During the early years of her career she worked on interplanetary astronomy, studying comets, the Zodiacal light, and the Gegenschein. For her PhD (1997 at the Ruhruniversitaet Bochum, Germany), she studied the Galactic structure in the UV and later expanded that also to other galaxies using surface photometry and stellar population synthesis methods.  She took postdoc positions in Bochum, the MPIA in Heidelberg, and the Osservatorio Astronomico di Padua, Italy. In 2001, she started as an ESO fellow on La Silla, and in 2005 got her current staff position. By now, Linda is mainly working on compact binaries, i.e. cataclysmic variables.
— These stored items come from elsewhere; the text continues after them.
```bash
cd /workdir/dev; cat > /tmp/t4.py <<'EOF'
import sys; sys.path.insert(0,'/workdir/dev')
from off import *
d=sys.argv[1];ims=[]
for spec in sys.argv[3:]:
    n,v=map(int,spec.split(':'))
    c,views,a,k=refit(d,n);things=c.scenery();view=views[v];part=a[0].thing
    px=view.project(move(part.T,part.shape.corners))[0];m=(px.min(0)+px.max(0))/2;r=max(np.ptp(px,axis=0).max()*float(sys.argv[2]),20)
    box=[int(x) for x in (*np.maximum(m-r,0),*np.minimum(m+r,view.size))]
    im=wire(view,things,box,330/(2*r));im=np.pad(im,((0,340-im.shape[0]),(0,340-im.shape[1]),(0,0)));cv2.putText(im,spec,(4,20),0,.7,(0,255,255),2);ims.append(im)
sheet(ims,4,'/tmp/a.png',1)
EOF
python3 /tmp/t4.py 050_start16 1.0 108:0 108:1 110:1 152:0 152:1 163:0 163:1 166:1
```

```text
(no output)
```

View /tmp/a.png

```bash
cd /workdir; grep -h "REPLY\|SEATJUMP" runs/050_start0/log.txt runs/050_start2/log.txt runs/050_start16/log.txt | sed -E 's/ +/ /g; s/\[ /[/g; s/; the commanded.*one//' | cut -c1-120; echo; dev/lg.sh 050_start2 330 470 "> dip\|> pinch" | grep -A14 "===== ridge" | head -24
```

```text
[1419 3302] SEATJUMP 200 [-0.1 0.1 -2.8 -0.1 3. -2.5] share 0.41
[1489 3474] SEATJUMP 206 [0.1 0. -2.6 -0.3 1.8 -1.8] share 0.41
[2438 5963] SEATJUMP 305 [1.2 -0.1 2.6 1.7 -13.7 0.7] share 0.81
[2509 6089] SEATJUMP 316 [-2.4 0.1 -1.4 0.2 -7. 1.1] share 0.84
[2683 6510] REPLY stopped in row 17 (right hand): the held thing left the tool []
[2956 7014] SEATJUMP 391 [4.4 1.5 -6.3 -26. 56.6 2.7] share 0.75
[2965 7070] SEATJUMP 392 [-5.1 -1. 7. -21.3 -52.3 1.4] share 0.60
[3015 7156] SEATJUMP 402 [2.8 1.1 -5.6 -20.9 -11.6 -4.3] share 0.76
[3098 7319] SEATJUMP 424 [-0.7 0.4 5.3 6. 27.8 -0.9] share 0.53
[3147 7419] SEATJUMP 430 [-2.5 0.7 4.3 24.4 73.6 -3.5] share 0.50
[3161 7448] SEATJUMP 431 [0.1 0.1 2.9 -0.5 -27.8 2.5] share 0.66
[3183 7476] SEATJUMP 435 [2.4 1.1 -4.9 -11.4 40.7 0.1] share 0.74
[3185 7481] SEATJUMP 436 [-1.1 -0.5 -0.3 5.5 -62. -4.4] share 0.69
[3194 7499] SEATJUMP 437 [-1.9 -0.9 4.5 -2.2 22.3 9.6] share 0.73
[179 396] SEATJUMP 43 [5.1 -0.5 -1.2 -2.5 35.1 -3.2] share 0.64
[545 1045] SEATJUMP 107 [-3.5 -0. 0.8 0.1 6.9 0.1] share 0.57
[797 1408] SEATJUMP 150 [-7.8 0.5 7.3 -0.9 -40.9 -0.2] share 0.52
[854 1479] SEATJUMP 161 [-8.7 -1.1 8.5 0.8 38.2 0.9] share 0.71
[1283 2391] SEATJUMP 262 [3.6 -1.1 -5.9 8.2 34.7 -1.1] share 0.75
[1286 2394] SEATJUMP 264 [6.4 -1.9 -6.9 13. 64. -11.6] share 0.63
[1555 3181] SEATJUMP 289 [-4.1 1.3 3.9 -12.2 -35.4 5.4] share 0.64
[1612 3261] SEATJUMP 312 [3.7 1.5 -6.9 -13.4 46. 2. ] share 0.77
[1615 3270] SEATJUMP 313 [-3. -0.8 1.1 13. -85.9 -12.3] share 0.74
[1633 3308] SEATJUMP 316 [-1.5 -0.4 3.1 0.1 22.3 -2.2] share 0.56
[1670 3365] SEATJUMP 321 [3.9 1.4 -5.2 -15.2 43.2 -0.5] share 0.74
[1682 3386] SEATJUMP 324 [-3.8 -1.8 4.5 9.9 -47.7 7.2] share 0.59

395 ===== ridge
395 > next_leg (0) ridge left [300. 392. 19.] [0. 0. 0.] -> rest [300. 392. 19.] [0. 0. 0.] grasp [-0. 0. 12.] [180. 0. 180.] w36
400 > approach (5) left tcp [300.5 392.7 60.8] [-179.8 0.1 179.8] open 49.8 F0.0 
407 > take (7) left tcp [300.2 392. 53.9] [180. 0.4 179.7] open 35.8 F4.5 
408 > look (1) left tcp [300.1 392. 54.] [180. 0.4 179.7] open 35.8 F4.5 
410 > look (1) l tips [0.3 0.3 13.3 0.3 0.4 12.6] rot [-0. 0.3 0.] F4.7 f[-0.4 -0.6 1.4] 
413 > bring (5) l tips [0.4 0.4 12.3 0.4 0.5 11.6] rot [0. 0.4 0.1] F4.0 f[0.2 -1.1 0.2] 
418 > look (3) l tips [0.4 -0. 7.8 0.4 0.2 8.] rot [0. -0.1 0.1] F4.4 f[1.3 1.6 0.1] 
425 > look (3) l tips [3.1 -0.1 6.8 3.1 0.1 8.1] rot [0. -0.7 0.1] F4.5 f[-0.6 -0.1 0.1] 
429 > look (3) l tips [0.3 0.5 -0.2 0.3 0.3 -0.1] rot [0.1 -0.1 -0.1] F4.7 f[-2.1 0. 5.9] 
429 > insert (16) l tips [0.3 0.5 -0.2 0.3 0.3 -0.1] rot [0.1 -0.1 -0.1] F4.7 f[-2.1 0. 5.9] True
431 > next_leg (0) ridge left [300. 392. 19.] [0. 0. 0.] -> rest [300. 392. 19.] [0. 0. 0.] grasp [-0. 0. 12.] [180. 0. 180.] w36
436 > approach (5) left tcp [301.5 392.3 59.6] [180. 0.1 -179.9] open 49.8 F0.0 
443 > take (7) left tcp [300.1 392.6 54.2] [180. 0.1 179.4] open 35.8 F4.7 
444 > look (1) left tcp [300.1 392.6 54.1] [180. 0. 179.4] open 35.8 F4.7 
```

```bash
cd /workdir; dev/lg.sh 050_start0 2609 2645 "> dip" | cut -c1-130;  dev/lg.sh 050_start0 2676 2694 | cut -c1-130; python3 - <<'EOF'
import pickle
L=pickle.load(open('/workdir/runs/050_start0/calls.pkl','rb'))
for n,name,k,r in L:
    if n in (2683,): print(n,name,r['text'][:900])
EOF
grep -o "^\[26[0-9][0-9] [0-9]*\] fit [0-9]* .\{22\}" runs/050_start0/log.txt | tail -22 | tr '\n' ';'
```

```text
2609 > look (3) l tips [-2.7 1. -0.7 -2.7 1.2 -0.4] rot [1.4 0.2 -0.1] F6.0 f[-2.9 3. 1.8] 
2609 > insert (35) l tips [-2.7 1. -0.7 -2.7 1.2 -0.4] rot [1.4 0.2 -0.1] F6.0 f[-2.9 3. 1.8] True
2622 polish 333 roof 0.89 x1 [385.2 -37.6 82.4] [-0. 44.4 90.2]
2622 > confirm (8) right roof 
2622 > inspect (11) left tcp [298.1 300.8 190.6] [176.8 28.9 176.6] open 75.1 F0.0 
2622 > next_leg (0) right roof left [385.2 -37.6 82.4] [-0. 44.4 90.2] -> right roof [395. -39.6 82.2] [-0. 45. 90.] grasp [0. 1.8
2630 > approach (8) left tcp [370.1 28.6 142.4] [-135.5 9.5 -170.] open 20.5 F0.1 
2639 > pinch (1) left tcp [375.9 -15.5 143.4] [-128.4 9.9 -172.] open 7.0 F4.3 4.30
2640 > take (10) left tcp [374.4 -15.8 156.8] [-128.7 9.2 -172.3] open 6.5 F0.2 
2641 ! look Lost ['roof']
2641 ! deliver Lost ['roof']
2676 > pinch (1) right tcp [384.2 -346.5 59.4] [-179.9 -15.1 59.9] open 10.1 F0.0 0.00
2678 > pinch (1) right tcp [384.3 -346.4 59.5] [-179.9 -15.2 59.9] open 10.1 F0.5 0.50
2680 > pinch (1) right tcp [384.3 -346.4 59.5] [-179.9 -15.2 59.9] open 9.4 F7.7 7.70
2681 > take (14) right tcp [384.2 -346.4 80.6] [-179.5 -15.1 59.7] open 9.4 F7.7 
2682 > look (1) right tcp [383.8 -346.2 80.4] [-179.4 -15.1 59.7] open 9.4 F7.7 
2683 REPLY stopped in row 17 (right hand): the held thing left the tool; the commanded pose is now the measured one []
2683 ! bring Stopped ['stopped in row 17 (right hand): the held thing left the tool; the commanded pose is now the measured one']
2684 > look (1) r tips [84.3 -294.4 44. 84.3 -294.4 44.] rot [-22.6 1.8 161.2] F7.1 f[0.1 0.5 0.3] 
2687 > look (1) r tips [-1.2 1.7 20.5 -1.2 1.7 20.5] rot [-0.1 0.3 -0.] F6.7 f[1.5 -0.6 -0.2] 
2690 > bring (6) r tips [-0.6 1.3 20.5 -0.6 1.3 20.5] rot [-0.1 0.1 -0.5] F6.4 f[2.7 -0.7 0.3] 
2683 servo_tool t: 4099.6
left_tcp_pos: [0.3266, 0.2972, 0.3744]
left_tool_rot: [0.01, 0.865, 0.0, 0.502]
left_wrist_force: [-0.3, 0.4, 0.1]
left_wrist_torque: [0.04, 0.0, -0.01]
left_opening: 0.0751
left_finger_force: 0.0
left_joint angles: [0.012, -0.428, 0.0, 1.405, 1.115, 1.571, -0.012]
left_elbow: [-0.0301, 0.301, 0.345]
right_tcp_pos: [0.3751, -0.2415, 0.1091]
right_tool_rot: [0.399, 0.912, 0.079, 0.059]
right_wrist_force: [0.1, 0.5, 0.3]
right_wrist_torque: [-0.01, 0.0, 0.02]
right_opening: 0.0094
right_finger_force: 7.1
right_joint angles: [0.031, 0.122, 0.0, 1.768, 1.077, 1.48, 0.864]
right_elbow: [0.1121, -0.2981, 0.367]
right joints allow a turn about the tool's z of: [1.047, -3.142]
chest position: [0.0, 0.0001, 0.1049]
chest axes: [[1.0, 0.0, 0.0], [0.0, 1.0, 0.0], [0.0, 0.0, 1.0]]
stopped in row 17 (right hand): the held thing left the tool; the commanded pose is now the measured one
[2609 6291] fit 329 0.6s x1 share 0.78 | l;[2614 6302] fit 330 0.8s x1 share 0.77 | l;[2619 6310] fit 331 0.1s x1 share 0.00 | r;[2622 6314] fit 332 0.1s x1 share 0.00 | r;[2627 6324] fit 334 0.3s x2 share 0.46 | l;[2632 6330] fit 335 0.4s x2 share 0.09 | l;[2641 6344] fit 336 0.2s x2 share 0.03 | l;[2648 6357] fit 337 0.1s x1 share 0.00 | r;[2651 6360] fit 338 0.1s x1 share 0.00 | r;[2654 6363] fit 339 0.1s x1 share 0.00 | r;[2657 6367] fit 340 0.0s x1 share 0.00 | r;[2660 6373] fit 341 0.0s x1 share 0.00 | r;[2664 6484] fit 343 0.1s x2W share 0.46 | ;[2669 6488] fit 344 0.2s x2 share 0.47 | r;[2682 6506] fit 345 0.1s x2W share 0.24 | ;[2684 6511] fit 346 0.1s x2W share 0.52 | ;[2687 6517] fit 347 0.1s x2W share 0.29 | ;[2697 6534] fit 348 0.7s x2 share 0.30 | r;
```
She is interested in the physical evolution of these systems, the nova-binary connection, and the physics of the accretion disc. In addition, she likes teaching and to work with students and spends a large fraction of her time on public outreach.
Fernando Selman
ESO, Chile

Fernando Selman's current observational research interests include studies of the nature of the stellar IMF, and the dynamics and binary content in 30 Doradus using SINFONI, and the physics of medusa galaxies studied with MUSE. On a larger scales he is interested in the intergalactic light in clusters of galaxies. On a theoretical side he is interested in the dynamics of gravitational systems with particular attention to the phenomenon of dynamical friction. As an observatory astronomer, he has been instrument scientist for the Wide Field Imager (WFI) at La Silla, and HAWK-I, VIMOS, and OmegaCam at Paranal. He is currently the instrument scientist for MUSE at Paranal. He started his career as a physics student at the School of Engineering of Universidad de Chile subsequently obtaining his PhD at Caltech in 2004. During his strongly acausal career he was Fulbright Travel fellow, Carnegie-Chile Fellow, and Beatrice Watson Parrent postdoctoral fellow.